Para leer como un escritor nos
comprometemos con el autor del texto y, leyéndolo, lo reescribimos con él. En
cada paso, en cada nueva frase o en cada párrafo nuevo, anticipamos lo que dirá
el texto, de forma que el autor no sólo nos está enseñando cómo se usa el
lenguaje escrito, sino que, precisamente, está escribiendo para nosotros todo
aquello que quisiéramos escribir. El autor se convierte en un colaborador
inconsciente que hace todo aquello que quisiéramos hacer. Escribe con
ortografía y gramática correctas todas las frases que quisiéramos puntuarlo y
cohesionarlo. Lentamente, con poco tiempo y sin esfuerzo, aprendemos todo lo
que necesitamos para escribir. Leyendo como un escritor aprendemos a escribir
como un escritor.
Pero no siempre leemos de esta forma. Los
niños, por ejemplo, no aprenden a hablar como sus maestros porque no les
interesa pertenecer a ese grupo de personas; en cambio, imitan el lenguaje de
los grupos a los que pertenecen o quieren pertenecer.

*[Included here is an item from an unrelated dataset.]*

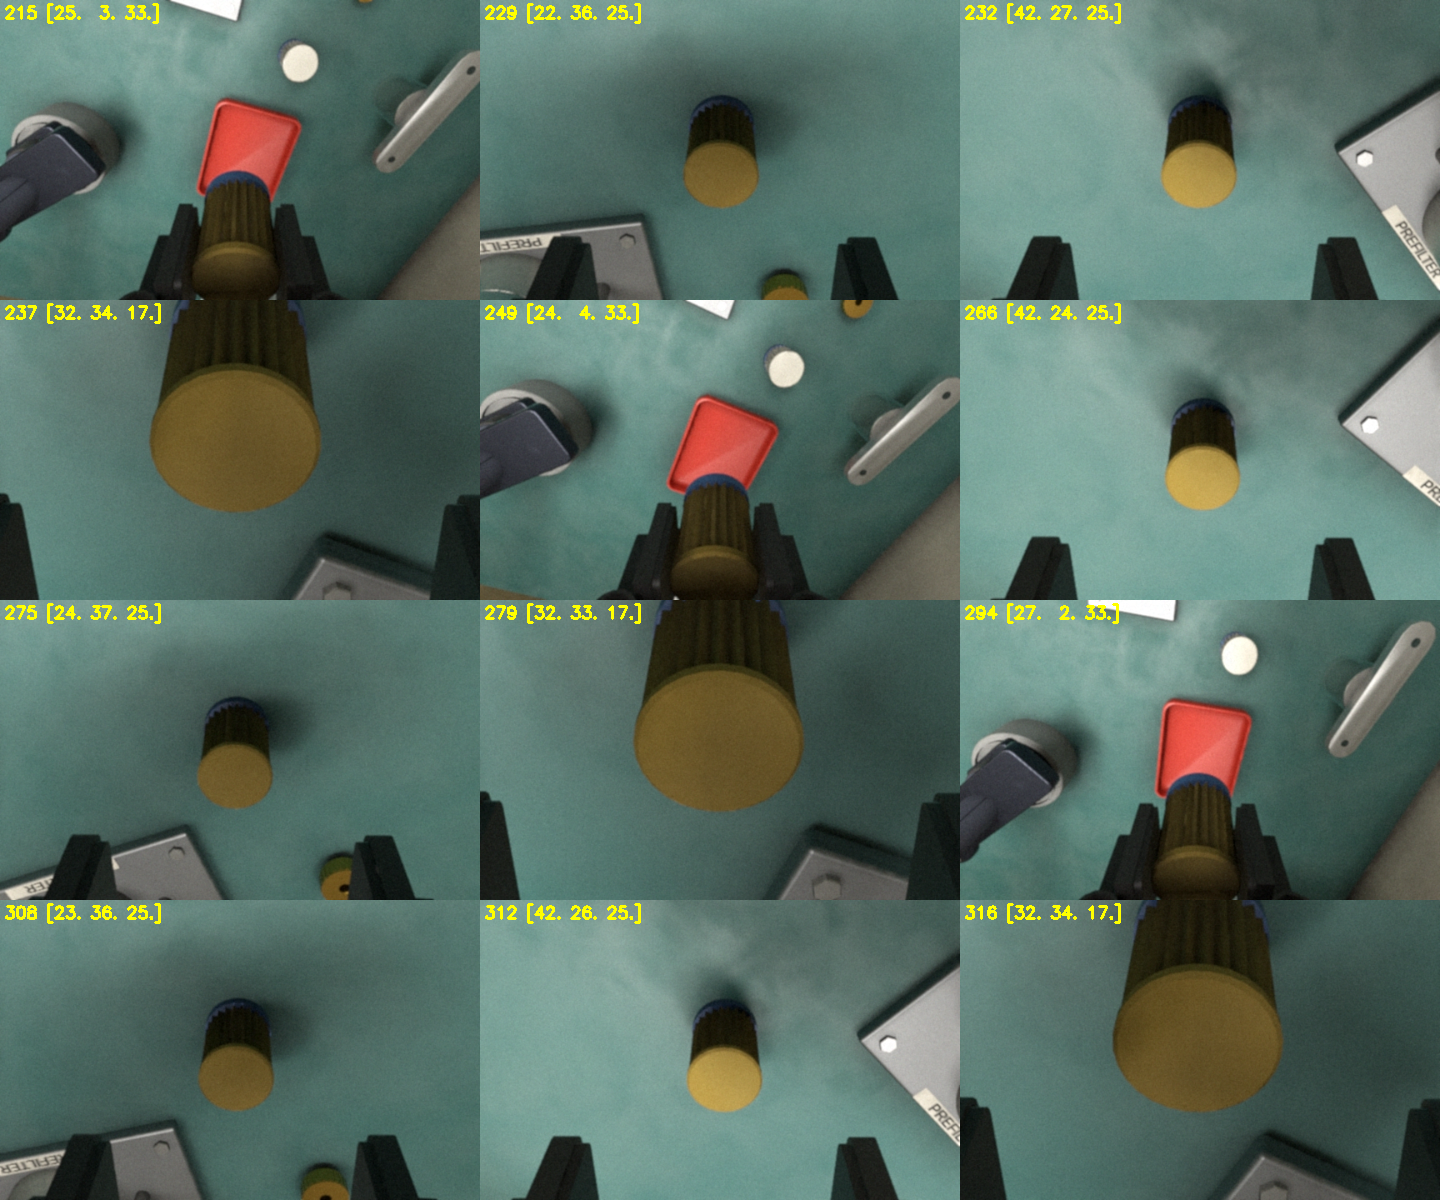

De la misma manera
tampoco aprendemos a escribir como una guía telefónica o como un diccionario,
aunque de vez en cuando los leamos. En estos casos, leemos como un receptor, es
decir, como un simple lector. En esos casos, nos interesa comprender la
información que contiene el texto y no deseamos aprender a escribir como los
autores de estos libros. No queremos pertenecer al grupo de personas que
escriben este tipo de textos.
Así pues, podemos leer de dos maneras y
sólo una de ellas sirve para adquirir el código escrito. Este hecho explica por
qué determinadas personas que son buenos lectores no son además escritores
competentes. Se trata de individuos que leen exclusivamente como lectores, como
un receptor.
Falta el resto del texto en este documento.